Well, certainly. Of course, sports events take place during the week (basketball, baseball, hockey) and the editorial staff find time to both attend and write about them. I'm sure that people wouldn't mind reading Barnwell's take of Saturday's playoff games on Sunday. I'd guess the editorial staff recognizes that the majority of their readers read Grantland articles during the week, when a large portion of them are at work. If they didn't, then Grantland would probably post less during the week and more on the weekend.
posted by Existential Dread at 8:28 AM on January 12, 2015


When a client wanted to put flying sanitary napkins on a company website, the team claimed it would take weeks, instead of the short time it would actually require.
I... eh... what? Can anyone explain this sentence to me?

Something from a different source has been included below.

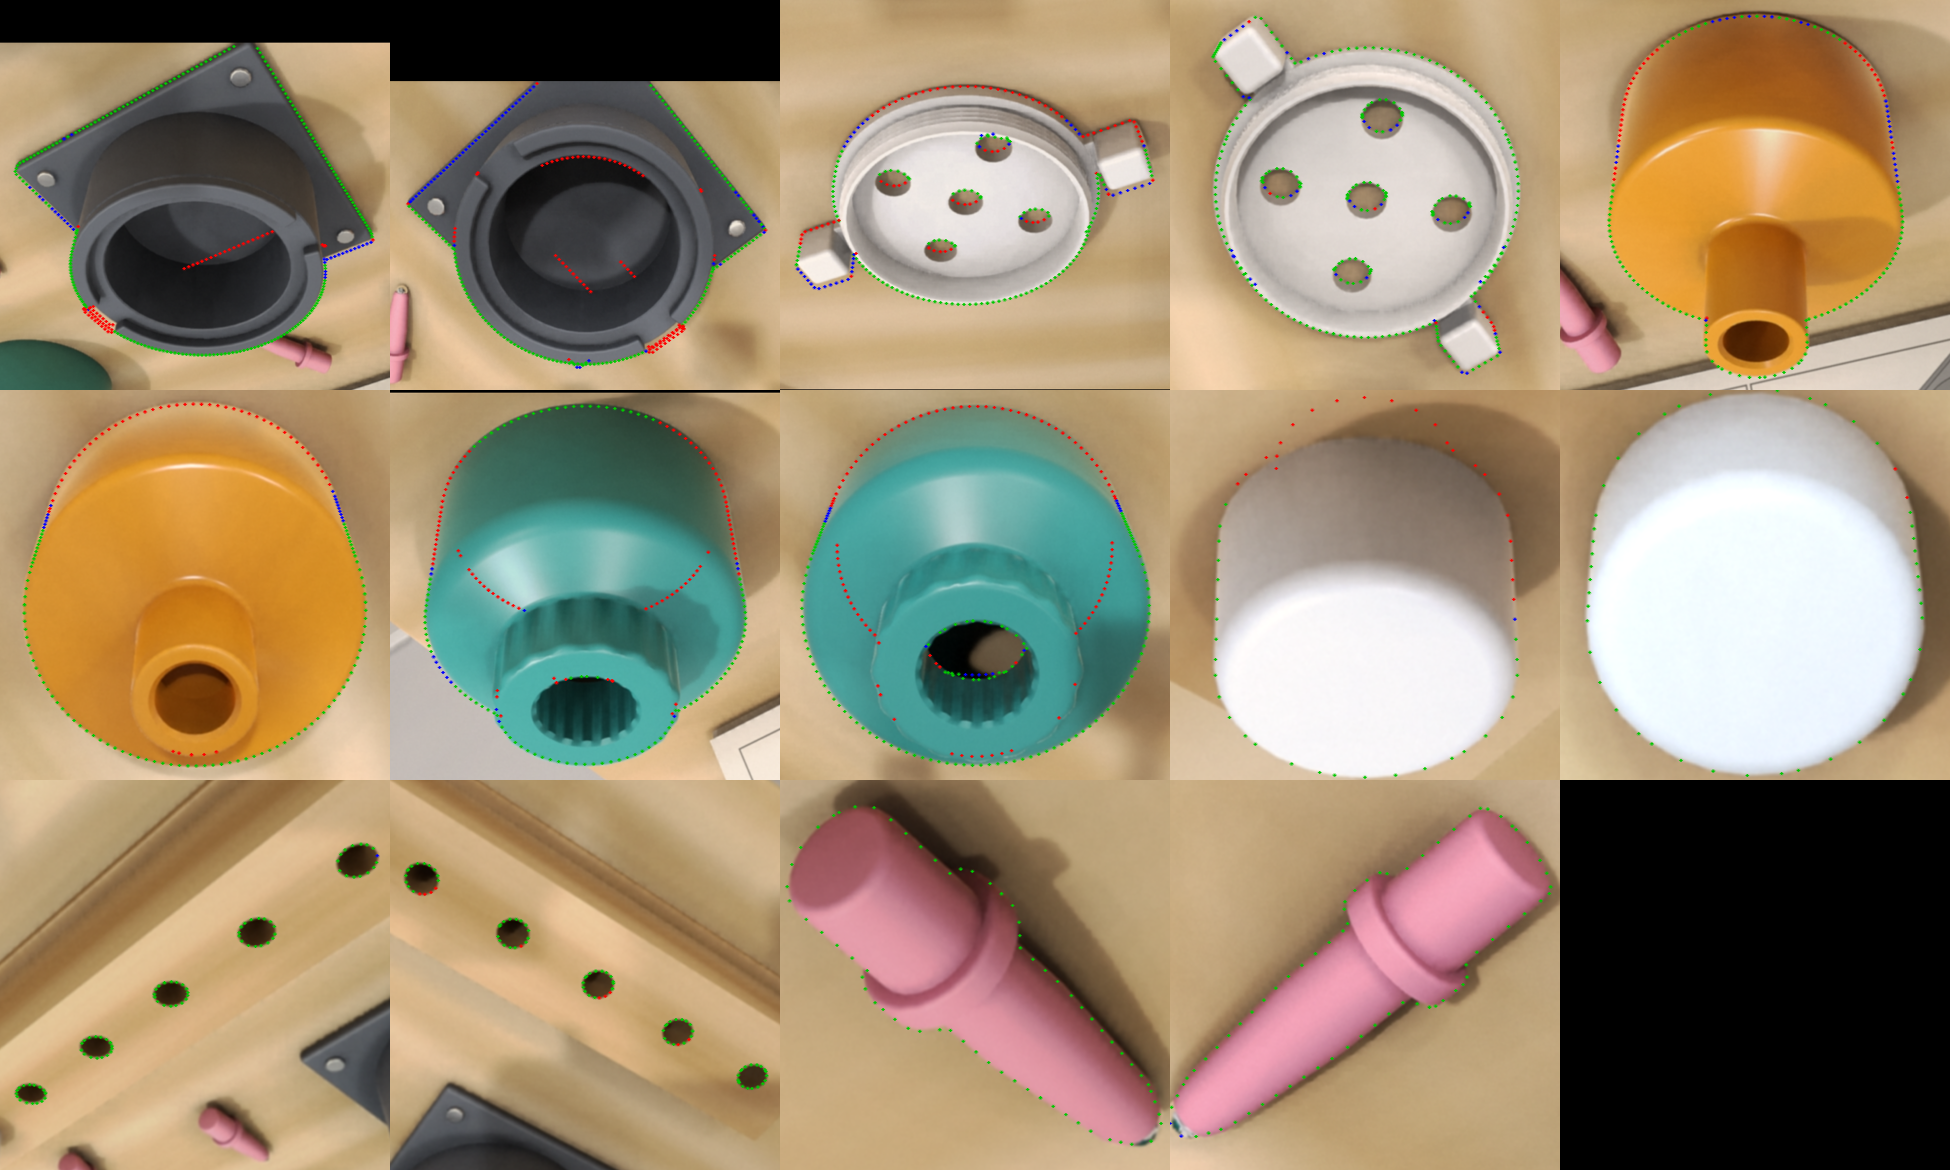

I can think a few possibilities of what really happened:
  1. The web developers thought the idea was stupid* and vetoed it in politically savvy way, by making it seem a lot more expensive than it really was (most likely).
  2. There are technical/team reasons** that make the task more complicated than a non-technical person though it "should" be (also likely).
  3. They just wanted to slack off, period (implied in the article, but not very likely).
* Stupid here can mean a lot of different things: the idea is stupid on its face, it's stupid to prioritize it above other more necessary things, etc.
** e.g. the code's a mess and hard to change, no one's familiar with the necessary tools to make it work, the business is asking for something that sounds simple at a high level but really isn't when you get into the details, etc.

posted by cosmic.osmo at 8:35 AM on January 12, 2015 [4 favorites]


Kurt von Hammerstein-Equord said in 1933:

There's a trivia category for you: Who said it? A German General or a Unix Sysadmin?
posted by empath at 8:38 AM on January 12, 2015 [12 favorites]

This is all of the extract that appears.